As the anti-Wall Street protests against social inequality and the tyranny of the financial oligarchy spread across the US, a new study released Monday documents the devastating decline in working class living standards over the past four years.
The study, authored by two former US Census Bureau officials, concludes that inflation-adjusted median household income plunged 9.8 percent from December 2007, the official start of the recession, to June of 2011. Moreover, household income fell more than twice as rapidly during the Obama “recovery,” which began in June of 2009, than during the 18 months of official recession.
According to authors Gordon W. Green Jr. and John F. Coder, median real household income fell 3.2 percent during the official recession, a dramatic decline, but one far surpassed by the additional 6.7 percent drop between June 2009 and June of this year.
Calling the nearly 10 percent decline over a three-and-a-half year period “a significant reduction in the American standard of living,” the report notes that while wage gains outpaced inflation during the recession itself, wages failed to keep pace with inflation during the so-called “recovery.” (The report is available at www.sentierresearch.com and a graph here).

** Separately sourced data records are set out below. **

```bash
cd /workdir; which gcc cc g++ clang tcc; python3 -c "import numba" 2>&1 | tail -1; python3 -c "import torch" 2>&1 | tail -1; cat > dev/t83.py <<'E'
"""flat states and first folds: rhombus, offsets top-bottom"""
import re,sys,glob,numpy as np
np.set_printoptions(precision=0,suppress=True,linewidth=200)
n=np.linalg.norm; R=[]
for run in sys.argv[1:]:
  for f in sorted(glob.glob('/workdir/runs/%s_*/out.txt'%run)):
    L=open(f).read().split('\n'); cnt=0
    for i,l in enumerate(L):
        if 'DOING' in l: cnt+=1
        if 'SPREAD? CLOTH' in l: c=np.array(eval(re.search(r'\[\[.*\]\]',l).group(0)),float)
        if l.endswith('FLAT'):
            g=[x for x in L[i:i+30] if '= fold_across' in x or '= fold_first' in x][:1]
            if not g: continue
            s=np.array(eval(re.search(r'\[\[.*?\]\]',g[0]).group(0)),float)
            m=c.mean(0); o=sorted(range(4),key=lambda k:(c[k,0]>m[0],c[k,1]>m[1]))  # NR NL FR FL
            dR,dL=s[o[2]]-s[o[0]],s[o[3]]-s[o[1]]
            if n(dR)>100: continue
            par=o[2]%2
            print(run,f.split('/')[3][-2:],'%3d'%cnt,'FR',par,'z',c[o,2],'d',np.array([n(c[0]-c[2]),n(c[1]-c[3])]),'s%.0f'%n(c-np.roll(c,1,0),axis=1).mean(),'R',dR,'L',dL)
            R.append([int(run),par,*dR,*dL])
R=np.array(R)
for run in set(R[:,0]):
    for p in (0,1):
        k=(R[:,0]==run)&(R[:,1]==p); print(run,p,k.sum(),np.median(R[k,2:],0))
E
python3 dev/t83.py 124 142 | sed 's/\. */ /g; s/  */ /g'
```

Green and Coder attribute the sharp fall in household income for the majority of Americans largely to continued mass unemployment. The New York Times, in a front-page article on their report Monday, notes the staggering increase in the average duration of joblessness.
When the recession was said to have begun in December 2007, the figure was 16.6 weeks. It had increased to 24.1 weeks by June of 2009, when the recession supposedly ended. Last month, according to the Labor Department employment report released on Friday, the average duration of unemployment had reached 40.5 weeks, the longest in 63 years.
The Times cites a separate study by Henry S. Farber, a Princeton University economics professor, which found that workers who lost jobs during the recession and later found work again earned an average of 17.5 percent less in their new jobs than in the ones they had lost.
Over the same period, bankers and corporate CEOs have grown richer than ever, thanks to trillions of dollars in taxpayer bailouts, unlimited cheap loans from the Federal Reserve Board, and the refusal of the Obama administration to prosecute the Wall Street criminals responsible for the financial meltdown or implement any real banking reform.
The growing numbers of people participating in the anti-Wall Street protests and the millions more in the US and around the world who sympathize with them must recognize that the impoverishment of the majority and further enrichment of the top 1 percent are not simply the result of impersonal economic forces. They are the result of the calculated and deliberate policies of the American ruling class and the Obama administration, its loyal servant.
Ever since coming to office, Obama has devoted his administration’s policies to protecting and increasing the wealth of the financial elite. He has refused to implement any programs to hire unemployed workers or provide significant relief to the victims of the depression—those who have lost their homes to foreclosure, those whose incomes have been devastated by unemployment, those students who face crushing debts and soaring tuition costs, etc.